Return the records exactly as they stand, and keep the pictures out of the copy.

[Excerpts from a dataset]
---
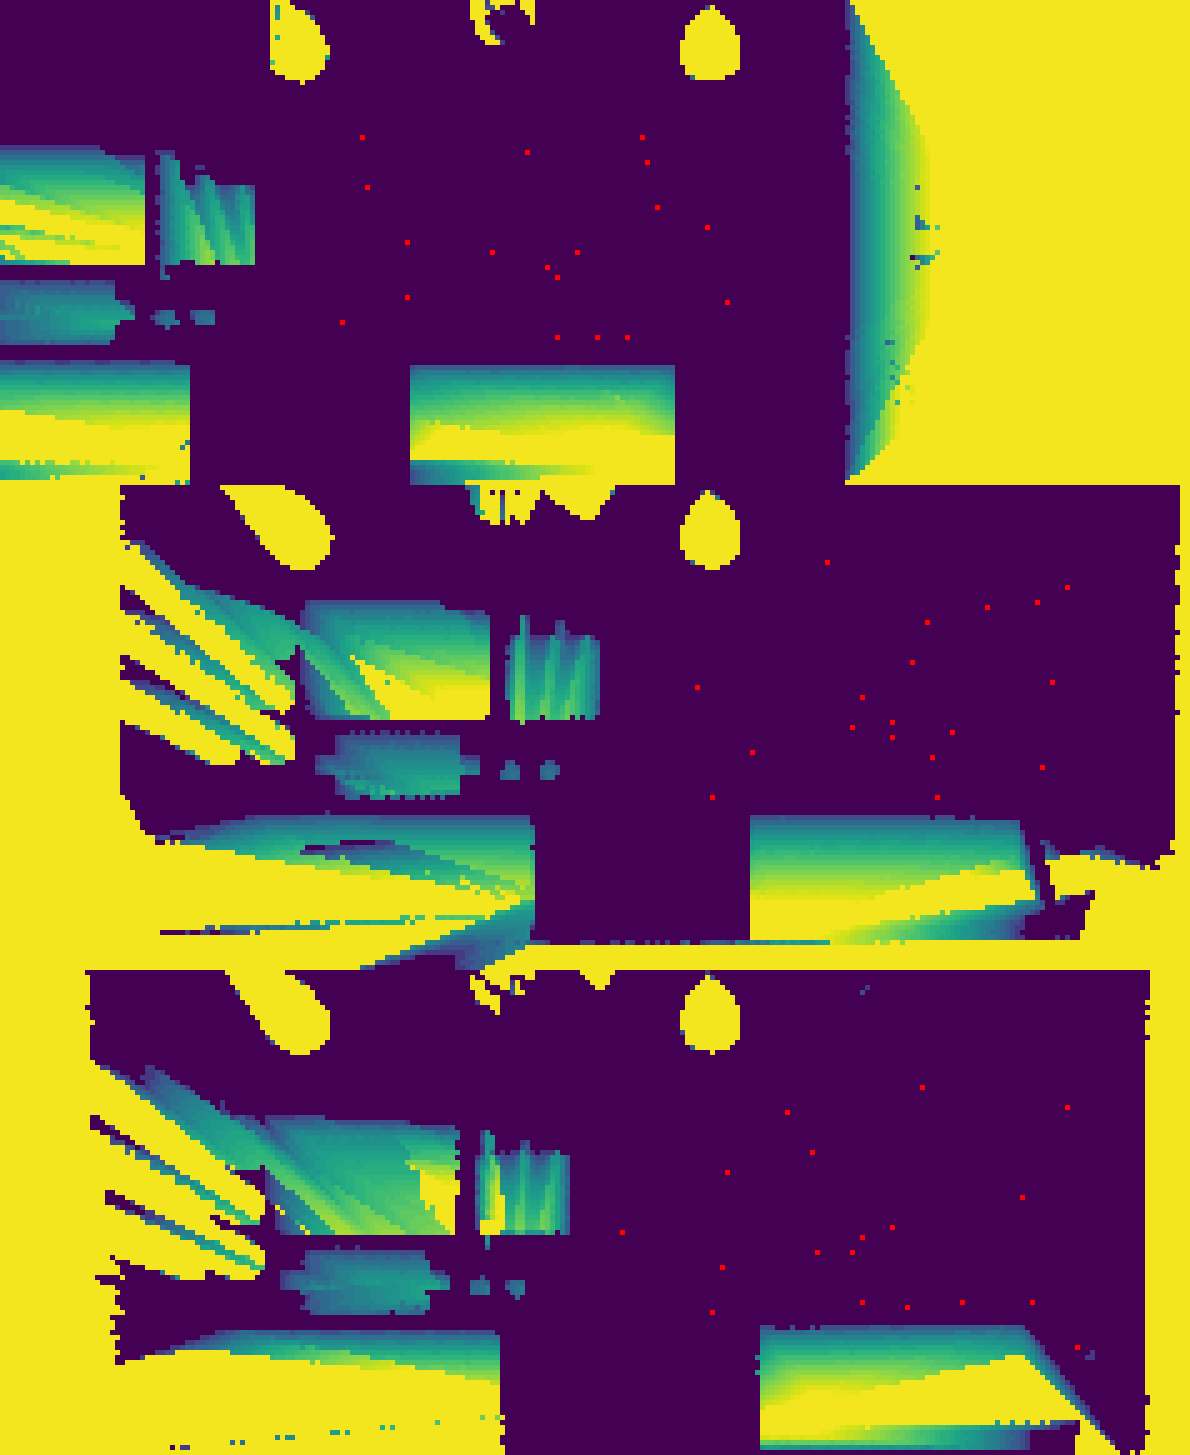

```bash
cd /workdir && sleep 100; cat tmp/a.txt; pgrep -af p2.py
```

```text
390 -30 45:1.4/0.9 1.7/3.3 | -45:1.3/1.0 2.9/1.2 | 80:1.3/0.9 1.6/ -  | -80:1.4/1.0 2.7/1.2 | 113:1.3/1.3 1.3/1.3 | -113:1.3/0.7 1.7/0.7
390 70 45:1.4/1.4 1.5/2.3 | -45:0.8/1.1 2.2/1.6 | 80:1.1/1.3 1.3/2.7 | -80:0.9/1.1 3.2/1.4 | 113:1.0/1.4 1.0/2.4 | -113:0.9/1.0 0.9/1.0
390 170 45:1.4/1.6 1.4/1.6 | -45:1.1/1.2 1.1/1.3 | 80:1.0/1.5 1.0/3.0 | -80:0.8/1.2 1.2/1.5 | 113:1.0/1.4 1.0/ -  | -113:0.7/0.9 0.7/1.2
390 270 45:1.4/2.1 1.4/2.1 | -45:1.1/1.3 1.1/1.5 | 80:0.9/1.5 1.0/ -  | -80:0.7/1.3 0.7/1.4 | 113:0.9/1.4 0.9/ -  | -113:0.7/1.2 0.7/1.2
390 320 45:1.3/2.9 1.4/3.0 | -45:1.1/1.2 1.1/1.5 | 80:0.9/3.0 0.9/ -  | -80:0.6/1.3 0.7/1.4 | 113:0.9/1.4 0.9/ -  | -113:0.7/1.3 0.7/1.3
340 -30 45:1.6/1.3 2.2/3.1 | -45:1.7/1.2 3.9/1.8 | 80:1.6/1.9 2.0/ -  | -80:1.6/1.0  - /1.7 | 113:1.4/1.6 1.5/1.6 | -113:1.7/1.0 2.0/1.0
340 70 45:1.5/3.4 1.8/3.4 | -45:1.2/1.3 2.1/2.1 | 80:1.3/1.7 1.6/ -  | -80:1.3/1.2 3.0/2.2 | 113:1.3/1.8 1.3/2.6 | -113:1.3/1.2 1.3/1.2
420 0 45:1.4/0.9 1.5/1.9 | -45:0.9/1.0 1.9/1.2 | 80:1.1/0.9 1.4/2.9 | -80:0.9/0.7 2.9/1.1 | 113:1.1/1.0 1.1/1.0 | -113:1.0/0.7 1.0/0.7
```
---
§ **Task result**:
```bash
cd /workdir && sleep 100; cat tmp/a.txt; pgrep -af p2.py
```

```text
390 -30 45:1.4/0.9 1.7/3.3 | -45:1.3/1.0 2.9/1.2 | 80:1.3/0.9 1.6/ -  | -80:1.4/1.0 2.7/1.2 | 113:1.3/1.3 1.3/1.3 | -113:1.3/0.7 1.7/0.7
390 70 45:1.4/1.4 1.5/2.3 | -45:0.8/1.1 2.2/1.6 | 80:1.1/1.3 1.3/2.7 | -80:0.9/1.1 3.2/1.4 | 113:1.0/1.4 1.0/2.4 | -113:0.9/1.0 0.9/1.0
390 170 45:1.4/1.6 1.4/1.6 | -45:1.1/1.2 1.1/1.3 | 80:1.0/1.5 1.0/3.0 | -80:0.8/1.2 1.2/1.5 | 113:1.0/1.4 1.0/ -  | -113:0.7/0.9 0.7/1.2
390 270 45:1.4/2.1 1.4/2.1 | -45:1.1/1.3 1.1/1.5 | 80:0.9/1.5 1.0/ -  | -80:0.7/1.3 0.7/1.4 | 113:0.9/1.4 0.9/ -  | -113:0.7/1.2 0.7/1.2
390 320 45:1.3/2.9 1.4/3.0 | -45:1.1/1.2 1.1/1.5 | 80:0.9/3.0 0.9/ -  | -80:0.6/1.3 0.7/1.4 | 113:0.9/1.4 0.9/ -  | -113:0.7/1.3 0.7/1.3
340 -30 45:1.6/1.3 2.2/3.1 | -45:1.7/1.2 3.9/1.8 | 80:1.6/1.9 2.0/ -  | -80:1.6/1.0  - /1.7 | 113:1.4/1.6 1.5/1.6 | -113:1.7/1.0 2.0/1.0
340 70 45:1.5/3.4 1.8/3.4 | -45:1.2/1.3 2.1/2.1 | 80:1.3/1.7 1.6/ -  | -80:1.3/1.2 3.0/2.2 | 113:1.3/1.8 1.3/2.6 | -113:1.3/1.2 1.3/1.2
420 0 45:1.4/0.9 1.5/1.9 | -45:0.9/1.0 1.9/1.2 | 80:1.1/0.9 1.4/2.9 | -80:0.9/0.7 2.9/1.1 | 113:1.1/1.0 1.1/1.0 | -113:1.0/0.7 1.0/0.7
```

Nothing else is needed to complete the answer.